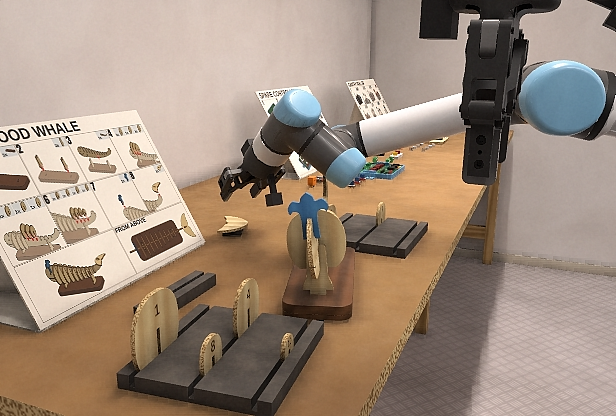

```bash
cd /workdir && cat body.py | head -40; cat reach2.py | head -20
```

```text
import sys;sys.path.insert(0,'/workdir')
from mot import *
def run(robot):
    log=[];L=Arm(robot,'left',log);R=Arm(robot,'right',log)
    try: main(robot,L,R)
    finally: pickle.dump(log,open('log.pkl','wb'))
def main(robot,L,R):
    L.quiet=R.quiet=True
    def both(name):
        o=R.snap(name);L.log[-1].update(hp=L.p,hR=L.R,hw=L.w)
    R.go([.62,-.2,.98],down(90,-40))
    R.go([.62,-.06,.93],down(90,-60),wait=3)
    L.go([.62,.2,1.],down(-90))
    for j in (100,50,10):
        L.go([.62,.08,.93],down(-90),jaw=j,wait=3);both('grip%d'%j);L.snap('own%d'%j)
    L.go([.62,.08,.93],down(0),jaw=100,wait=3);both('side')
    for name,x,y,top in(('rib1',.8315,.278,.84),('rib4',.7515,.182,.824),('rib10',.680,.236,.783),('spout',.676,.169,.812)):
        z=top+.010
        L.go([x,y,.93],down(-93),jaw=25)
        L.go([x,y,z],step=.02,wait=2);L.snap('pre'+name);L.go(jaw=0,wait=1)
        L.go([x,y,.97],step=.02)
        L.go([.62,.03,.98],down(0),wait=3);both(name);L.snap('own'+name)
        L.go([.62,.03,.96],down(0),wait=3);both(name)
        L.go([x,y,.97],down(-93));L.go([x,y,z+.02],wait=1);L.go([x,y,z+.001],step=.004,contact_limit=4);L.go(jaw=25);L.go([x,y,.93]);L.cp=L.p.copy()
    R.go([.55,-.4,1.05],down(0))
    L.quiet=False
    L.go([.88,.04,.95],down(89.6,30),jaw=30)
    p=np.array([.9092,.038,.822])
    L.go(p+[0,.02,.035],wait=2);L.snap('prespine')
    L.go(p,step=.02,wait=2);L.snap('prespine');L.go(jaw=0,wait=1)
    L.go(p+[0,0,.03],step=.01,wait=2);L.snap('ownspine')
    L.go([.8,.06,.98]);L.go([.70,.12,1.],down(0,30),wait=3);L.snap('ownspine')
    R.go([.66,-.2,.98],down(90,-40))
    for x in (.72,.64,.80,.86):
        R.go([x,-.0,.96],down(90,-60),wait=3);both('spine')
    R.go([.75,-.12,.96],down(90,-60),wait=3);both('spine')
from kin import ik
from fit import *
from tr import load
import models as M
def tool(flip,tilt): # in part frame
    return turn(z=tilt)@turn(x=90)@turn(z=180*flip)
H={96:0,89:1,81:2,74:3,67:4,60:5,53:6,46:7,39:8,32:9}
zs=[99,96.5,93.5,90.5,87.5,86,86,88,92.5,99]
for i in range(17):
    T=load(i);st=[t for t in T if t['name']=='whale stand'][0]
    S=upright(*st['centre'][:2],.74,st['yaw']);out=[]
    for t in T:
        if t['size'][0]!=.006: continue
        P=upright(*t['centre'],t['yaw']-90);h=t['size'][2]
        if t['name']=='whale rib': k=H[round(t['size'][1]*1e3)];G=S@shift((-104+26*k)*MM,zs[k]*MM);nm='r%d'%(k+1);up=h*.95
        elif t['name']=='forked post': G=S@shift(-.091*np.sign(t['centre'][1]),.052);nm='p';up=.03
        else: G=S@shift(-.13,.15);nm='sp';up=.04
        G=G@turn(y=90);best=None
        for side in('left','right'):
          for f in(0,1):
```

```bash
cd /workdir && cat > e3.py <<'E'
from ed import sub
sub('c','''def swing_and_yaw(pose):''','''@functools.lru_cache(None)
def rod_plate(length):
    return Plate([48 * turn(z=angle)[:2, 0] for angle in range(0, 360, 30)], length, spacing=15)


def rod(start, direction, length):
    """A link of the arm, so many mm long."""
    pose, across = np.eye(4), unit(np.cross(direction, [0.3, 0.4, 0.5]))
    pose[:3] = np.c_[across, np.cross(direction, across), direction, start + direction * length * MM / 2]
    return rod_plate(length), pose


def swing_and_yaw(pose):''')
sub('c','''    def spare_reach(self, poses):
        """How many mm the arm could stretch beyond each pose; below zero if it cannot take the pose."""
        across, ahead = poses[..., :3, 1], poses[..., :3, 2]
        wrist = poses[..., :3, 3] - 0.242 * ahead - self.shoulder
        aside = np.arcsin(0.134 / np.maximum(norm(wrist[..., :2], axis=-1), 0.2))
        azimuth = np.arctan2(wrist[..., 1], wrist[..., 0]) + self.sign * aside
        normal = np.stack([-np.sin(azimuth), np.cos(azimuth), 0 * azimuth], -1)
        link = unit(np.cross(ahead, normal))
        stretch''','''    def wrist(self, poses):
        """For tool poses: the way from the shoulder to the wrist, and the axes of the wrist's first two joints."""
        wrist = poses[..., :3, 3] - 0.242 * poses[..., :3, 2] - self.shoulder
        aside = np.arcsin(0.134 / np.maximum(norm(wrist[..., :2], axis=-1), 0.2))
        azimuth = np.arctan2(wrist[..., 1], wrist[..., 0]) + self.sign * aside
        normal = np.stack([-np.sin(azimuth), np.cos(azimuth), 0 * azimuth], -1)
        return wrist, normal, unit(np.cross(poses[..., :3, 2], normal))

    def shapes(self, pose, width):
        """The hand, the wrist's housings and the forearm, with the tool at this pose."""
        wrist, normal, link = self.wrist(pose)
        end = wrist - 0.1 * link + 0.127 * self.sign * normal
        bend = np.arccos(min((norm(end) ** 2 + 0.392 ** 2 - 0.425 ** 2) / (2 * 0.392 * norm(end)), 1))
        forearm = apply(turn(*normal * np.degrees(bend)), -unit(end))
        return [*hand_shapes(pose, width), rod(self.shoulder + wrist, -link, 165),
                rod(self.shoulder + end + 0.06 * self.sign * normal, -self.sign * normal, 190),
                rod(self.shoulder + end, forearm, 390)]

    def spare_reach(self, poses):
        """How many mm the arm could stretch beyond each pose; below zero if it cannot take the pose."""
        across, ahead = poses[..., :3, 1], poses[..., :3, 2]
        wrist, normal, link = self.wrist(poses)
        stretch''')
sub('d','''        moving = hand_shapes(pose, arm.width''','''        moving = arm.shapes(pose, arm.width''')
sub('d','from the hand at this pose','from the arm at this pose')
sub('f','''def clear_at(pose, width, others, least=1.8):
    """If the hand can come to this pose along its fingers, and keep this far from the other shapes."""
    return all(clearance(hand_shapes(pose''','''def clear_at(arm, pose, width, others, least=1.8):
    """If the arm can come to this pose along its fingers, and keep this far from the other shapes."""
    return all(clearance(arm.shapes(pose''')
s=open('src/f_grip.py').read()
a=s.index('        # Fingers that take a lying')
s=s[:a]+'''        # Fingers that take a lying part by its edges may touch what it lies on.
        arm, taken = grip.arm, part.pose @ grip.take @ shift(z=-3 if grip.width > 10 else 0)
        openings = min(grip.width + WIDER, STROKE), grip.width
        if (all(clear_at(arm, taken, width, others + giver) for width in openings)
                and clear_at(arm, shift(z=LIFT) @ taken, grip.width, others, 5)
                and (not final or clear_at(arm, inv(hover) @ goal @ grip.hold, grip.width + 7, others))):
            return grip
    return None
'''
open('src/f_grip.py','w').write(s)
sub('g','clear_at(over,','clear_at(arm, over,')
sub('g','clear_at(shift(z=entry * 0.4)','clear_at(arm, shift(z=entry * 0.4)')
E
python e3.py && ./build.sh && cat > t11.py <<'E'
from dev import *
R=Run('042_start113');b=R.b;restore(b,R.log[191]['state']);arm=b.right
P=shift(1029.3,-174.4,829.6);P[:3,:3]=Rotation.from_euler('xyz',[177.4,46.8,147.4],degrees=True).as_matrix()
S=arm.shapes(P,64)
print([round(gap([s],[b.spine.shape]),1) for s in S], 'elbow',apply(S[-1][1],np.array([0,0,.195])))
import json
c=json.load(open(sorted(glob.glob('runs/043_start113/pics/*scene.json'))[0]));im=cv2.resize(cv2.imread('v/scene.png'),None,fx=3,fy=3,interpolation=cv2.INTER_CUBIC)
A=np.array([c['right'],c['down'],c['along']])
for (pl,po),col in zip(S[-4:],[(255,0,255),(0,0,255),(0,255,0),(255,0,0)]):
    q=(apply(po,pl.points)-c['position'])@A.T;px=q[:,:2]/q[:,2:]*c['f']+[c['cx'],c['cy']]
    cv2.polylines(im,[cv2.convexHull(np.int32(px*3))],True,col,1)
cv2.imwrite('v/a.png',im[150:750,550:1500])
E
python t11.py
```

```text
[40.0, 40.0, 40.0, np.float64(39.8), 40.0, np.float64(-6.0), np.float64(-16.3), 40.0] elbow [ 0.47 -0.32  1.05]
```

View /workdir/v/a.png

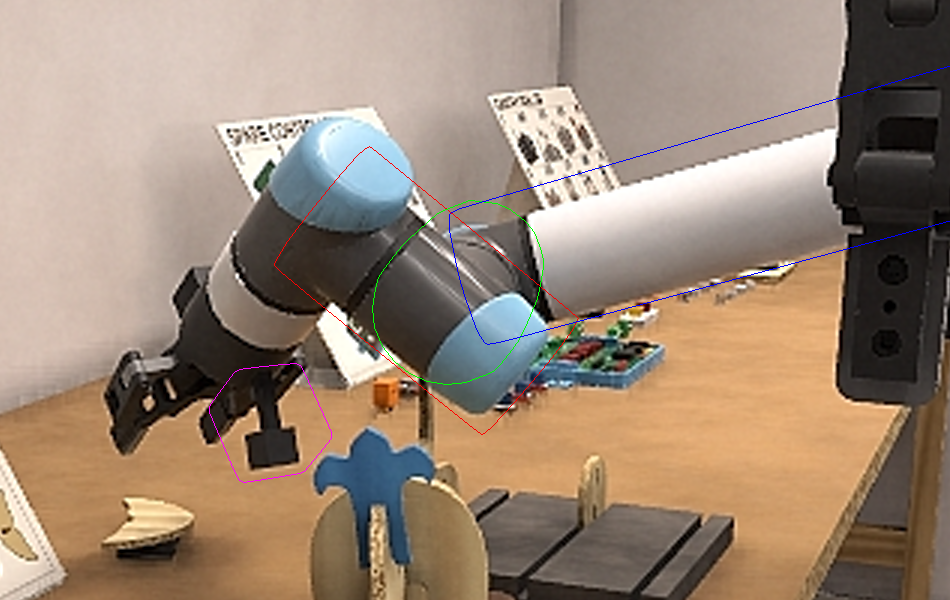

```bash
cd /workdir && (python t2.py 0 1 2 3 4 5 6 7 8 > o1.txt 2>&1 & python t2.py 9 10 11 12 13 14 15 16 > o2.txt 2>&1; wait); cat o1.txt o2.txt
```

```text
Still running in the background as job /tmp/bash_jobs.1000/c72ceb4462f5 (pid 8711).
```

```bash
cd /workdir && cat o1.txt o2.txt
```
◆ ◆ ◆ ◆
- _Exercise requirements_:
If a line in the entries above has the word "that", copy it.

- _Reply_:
a=s.index('        # Fingers that take a lying')
s=s[:a]+'''        # Fingers that take a lying part by its edges may touch what it lies on.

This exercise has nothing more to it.